Total Performance Review

Yell At Me


Cori Tory Berner (Afterglow (Short), NCIS: Los Angeles) dreams of becoming an actress, but before her dream can come true she practices her acting by working at Total Performance, a company that allows people to come and have a (verbal) fight with one of their employees so that they can let off some steam or practice their arguments for the real fight.

But after Cori goes on a seemingly smooth date with a man named Tim, Steven Conroy (Occupy Elm Street (Short), Misplaced (Short)) and gets a chance to audition in person for a role she really wants, her job at Total Performance and her personal life start colliding.

What made this short film catch my eye in the first place was the titular company, that reminded me of actual, real-life companies providing services of fake companionship or even the service to “rent” someone to get yelled at instead of you for something you committed (yes, those are real).

This is a fascinating topic, and one that could allow not only for an exploration of human relationships, like the blurring between acting a part and being entirely honest, but also could even turn into a dystopian-esque scenario where this service alters society at large.

Unfortunately, Total Performance doesn’t provide much to sink our teeth into, and only very lightly touches on the themes mentioned above.

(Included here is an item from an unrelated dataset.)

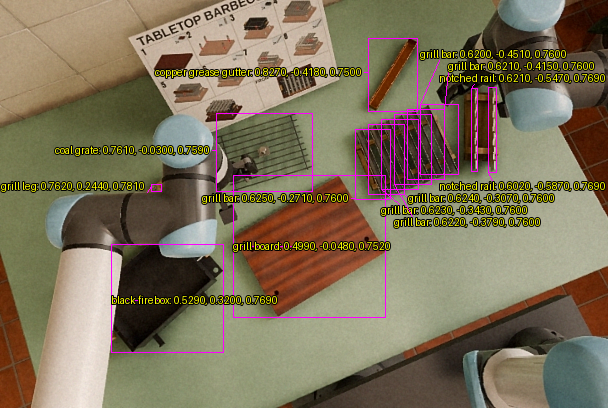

Cori does blur the line between her job and her personal life, but it’s not a compelling enough scenario to make us care or think. Instead, I finished the short film feeling like something was missing, like I just watched a slice of someone’s life without any real meaning behind it.

The short film is well-shot, but mixes editing style and camera movements associated with comedy while also becoming a full-on drama at times, never letting the viewer truly know where the film stands.

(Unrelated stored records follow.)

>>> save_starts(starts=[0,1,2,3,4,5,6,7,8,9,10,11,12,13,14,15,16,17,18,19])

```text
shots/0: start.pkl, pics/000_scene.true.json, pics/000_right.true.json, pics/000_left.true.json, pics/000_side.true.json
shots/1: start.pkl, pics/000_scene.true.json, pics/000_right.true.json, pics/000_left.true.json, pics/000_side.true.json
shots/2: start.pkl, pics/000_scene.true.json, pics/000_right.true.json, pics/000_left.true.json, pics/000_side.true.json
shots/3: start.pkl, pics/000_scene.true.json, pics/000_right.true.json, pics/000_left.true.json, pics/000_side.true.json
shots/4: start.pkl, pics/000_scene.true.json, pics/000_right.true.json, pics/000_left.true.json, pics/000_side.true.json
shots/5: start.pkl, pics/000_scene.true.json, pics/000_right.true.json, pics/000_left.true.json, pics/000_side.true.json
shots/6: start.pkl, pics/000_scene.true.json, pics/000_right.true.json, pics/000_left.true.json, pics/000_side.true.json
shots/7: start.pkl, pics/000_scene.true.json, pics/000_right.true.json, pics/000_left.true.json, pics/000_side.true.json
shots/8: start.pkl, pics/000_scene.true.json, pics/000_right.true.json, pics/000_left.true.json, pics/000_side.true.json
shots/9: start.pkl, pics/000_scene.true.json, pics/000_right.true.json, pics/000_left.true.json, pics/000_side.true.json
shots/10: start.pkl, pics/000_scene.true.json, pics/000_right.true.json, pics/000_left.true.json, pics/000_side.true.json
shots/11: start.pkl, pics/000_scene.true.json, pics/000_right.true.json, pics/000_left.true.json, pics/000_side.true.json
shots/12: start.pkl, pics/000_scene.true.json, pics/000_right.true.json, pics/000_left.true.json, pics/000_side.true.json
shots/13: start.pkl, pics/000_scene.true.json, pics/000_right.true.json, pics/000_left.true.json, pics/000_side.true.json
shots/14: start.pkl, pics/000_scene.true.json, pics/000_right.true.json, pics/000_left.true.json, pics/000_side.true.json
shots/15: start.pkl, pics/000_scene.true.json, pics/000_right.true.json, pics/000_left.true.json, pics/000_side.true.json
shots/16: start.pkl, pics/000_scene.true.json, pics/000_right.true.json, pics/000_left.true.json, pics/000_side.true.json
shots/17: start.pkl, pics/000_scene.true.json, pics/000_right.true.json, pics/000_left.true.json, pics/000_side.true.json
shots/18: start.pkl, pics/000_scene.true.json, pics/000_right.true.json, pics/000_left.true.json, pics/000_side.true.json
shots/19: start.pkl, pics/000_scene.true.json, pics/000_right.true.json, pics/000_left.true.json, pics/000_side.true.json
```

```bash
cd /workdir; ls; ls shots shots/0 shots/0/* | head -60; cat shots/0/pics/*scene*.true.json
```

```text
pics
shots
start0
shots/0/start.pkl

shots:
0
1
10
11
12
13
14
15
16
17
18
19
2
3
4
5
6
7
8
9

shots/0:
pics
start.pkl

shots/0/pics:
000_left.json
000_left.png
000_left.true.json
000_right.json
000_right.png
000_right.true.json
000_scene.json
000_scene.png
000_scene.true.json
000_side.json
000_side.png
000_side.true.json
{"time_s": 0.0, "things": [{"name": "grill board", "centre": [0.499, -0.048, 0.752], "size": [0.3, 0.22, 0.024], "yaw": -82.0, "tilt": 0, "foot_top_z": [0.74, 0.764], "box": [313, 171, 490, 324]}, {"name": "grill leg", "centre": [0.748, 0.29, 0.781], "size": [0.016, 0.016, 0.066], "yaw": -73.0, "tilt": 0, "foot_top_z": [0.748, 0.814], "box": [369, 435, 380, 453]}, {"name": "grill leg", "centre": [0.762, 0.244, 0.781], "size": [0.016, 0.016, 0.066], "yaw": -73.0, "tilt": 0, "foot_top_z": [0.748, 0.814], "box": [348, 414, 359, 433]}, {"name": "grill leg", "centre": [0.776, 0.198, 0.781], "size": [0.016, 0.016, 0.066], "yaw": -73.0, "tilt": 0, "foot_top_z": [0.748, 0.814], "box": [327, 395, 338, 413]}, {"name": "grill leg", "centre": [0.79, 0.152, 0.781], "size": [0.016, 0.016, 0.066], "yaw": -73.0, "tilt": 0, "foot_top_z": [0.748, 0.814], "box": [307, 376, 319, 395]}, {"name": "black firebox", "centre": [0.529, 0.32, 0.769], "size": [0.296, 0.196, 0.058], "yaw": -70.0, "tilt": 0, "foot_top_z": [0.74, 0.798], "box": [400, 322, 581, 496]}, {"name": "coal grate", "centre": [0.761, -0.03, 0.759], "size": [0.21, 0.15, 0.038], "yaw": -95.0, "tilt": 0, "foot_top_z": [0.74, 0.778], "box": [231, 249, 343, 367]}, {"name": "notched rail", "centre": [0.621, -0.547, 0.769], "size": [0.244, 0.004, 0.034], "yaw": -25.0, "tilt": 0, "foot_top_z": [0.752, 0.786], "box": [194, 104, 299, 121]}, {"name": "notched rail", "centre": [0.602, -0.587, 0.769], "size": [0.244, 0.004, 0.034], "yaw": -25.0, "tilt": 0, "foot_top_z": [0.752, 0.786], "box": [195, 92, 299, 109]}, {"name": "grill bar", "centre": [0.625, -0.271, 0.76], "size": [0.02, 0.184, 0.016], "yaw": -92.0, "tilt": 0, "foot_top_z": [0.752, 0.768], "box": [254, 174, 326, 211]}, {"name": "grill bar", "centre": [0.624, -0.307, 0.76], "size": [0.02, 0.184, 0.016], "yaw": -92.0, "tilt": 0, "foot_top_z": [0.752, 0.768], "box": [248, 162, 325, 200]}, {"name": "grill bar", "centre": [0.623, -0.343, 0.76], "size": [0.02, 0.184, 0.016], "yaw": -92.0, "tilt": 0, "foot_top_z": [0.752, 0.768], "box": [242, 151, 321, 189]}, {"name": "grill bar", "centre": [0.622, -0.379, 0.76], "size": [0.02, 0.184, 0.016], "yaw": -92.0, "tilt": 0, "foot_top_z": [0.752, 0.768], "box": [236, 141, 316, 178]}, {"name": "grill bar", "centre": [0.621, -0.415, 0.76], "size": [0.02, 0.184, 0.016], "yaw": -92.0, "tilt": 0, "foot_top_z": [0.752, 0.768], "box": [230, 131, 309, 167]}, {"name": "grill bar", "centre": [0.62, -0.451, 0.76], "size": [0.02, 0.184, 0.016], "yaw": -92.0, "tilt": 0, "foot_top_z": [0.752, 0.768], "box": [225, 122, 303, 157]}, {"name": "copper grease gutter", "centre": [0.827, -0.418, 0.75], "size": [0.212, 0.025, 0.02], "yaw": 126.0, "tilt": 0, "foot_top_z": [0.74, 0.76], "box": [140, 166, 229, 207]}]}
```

Similarly, the soundtrack is extremely jarring. For example, there’s a short scene near the beginning of the short film where the music changes tone every five seconds to match exactly what the characters are feeling: when Cori stops speaking and seems to be serious, the music becomes dramatic, until it shifts into a comedic tone once she tells a joke right after, and it changes again when she does something else, and again and again in a span of a few minutes, like an unfitting patchwork of short melodies taking over the scene in a way that almost becomes absurdly comical.

Despite a very original and interesting premise, as well as very good actors, Total Performance is an underwhelming short film that doesn’t seem to really find its footing.